Growing evidence suggests that Alzheimer's disease (AD) pathological changes begin decades before clinical symptoms and tau abnormalities in the locus coeruleus (LC) can be observed since midlife. We have previously demonstrated functional vulnerability of the LC to aging and stress, as well as an association between higher cerebrospinal fluid (CSF) tau and impaired sleep phenomena influenced by the LC. We now aim to test whether LC dysfunction can be measured in preclinical AD stages by LC targeted imaging, and whether it objectively affects sleep architecture and attention. We will test this hypothesis in 30 cognitively normal older adults by performing a full clinical evaluation, one night of polysomnography, a lumbar puncture to obtain cerebrospinal fluid, [11C]MRB PET-MR, and attention testing. This study has the potential to identify a new mechanism by which tau pathology contributes to sleep and attention dysfunction and may provide a new therapeutic target for AD prevention.

Detailed Description

The purpose of this study is three-fold: to test whether lower NET availability in the LC is associated with: first, CSF tau levels typical of preclinical stages of AD (Aim 1); second, reduced REM and spindle density (Aim 2); and third, impaired performance on attention tasks (Aim 3). The goal is to test the overarching hypothesis that LC dysfunction occurs in preclinical AD stages, can be measured with MRB-PET, and translates into impairment of sleep architecture (LC tonic dysfunction) and attention (LC phasic dysfunction).

Conditions

Alzheimer Disease

Study Design

• Allocation Method: NA
• Intervention Model: SINGLE_GROUP
• Primary Study Purpose: BASIC_SCIENCE
• Blinding Strategy: NONE

Study Groups

Cognitively Normal (CN) Older Adults

Group Type: EXPERIMENTAL

Nocturnal polysomnography (NPSG)

Intervention Type: PROCEDURE

Nocturnal polysomnography (NPSG) to measure REM sleep and sleep spindles characteristics.

Lumbar Puncture (LP)

Intervention Type: PROCEDURE

Lumbar puncture (LP) to measure CSF P-Tau, T-Tau and Aβ42/40 ratio.
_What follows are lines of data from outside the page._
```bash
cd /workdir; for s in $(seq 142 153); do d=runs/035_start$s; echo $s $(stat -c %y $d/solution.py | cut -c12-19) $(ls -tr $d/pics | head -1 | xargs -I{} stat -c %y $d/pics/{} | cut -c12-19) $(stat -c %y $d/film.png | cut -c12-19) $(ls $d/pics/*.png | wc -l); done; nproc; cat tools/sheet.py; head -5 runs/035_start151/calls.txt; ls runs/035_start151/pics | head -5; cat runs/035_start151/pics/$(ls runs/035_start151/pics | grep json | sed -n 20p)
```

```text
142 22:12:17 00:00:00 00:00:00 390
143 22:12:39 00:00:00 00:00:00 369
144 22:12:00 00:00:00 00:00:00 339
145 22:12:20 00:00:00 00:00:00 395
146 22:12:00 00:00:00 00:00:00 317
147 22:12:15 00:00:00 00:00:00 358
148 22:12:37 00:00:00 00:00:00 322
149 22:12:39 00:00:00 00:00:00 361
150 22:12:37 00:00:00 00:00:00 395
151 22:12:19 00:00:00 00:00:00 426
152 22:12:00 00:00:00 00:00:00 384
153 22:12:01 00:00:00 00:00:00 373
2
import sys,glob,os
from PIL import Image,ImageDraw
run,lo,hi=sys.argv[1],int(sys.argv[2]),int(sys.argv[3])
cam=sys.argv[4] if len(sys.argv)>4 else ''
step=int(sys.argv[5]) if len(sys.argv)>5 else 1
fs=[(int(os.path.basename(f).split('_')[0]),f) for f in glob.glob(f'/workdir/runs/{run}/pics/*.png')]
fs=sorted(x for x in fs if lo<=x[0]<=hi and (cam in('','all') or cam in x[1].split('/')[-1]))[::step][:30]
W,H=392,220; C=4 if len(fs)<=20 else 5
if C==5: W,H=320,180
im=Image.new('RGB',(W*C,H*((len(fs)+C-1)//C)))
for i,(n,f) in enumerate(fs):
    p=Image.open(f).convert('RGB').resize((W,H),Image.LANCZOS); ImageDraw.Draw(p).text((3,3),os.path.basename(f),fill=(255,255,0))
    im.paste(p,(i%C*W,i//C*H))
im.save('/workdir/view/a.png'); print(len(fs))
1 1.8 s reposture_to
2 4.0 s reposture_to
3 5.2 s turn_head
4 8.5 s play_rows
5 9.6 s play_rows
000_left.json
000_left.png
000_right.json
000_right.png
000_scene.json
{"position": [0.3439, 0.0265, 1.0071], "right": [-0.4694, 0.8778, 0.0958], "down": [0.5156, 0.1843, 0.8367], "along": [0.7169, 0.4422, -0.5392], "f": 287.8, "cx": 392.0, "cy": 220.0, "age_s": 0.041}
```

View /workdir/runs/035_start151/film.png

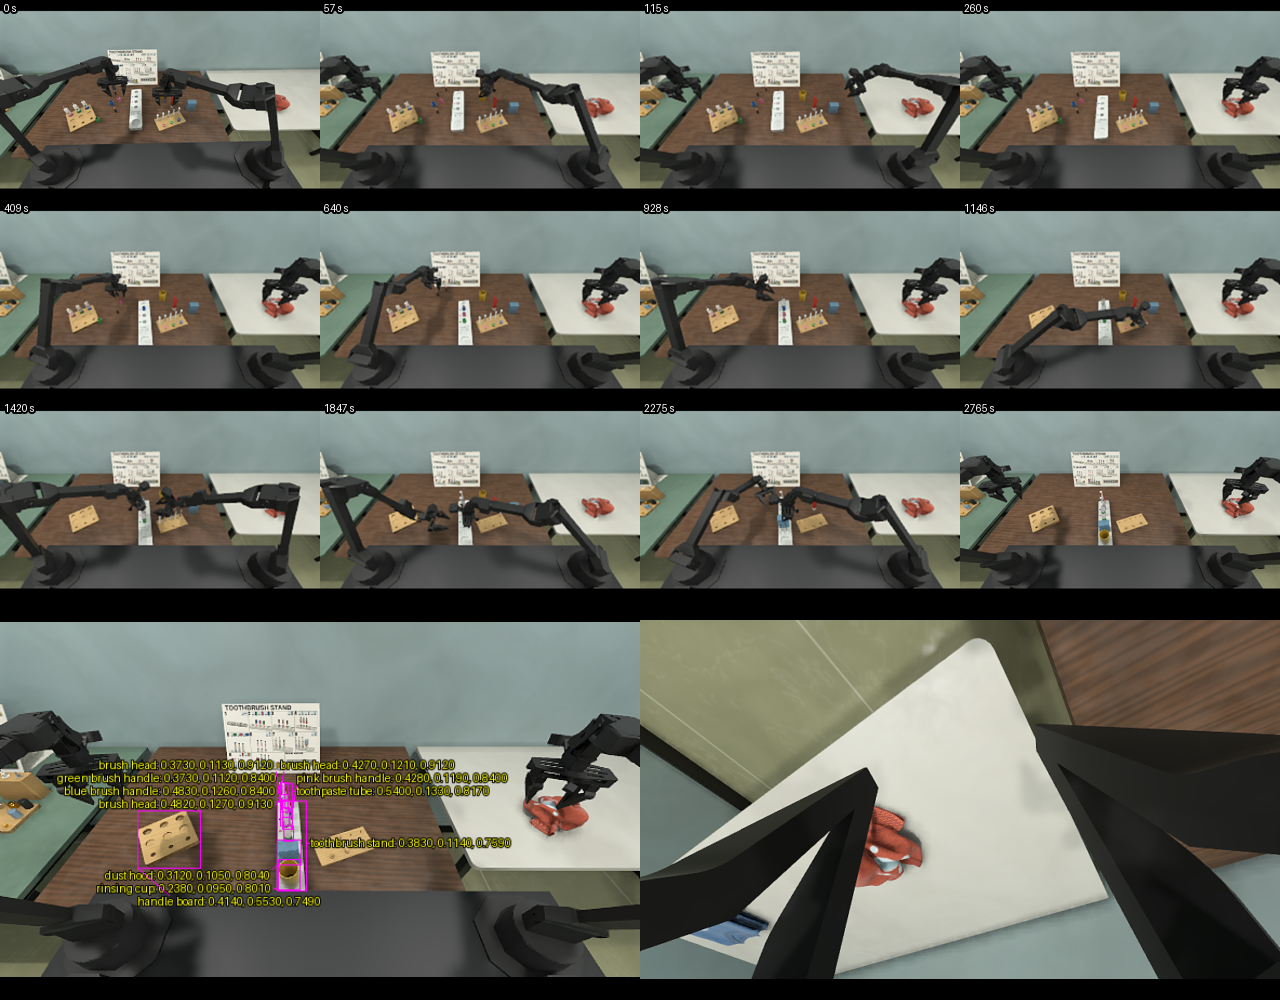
PET-MR measurement with a norepinephrine transporter (NET)-selective radiotracer (S,S)-[11C]Omethylreboxetine ([11C]MRB)

Intervention Type: OTHER

PET-MR measurement with a norepinephrine transporter (NET)-selective radiotracer (S,S)-\[11C\]O-methylreboxetine (\[11C\]MRB) to measure NET availability.

Psychomotor Vigilance Task (PVT)

Intervention Type: BEHAVIORAL

Psychomotor vigilance task (PVT) and the OddBall to measure test taskattention performance.

Interventions

Nocturnal polysomnography (NPSG)

Nocturnal polysomnography (NPSG) to measure REM sleep and sleep spindles characteristics.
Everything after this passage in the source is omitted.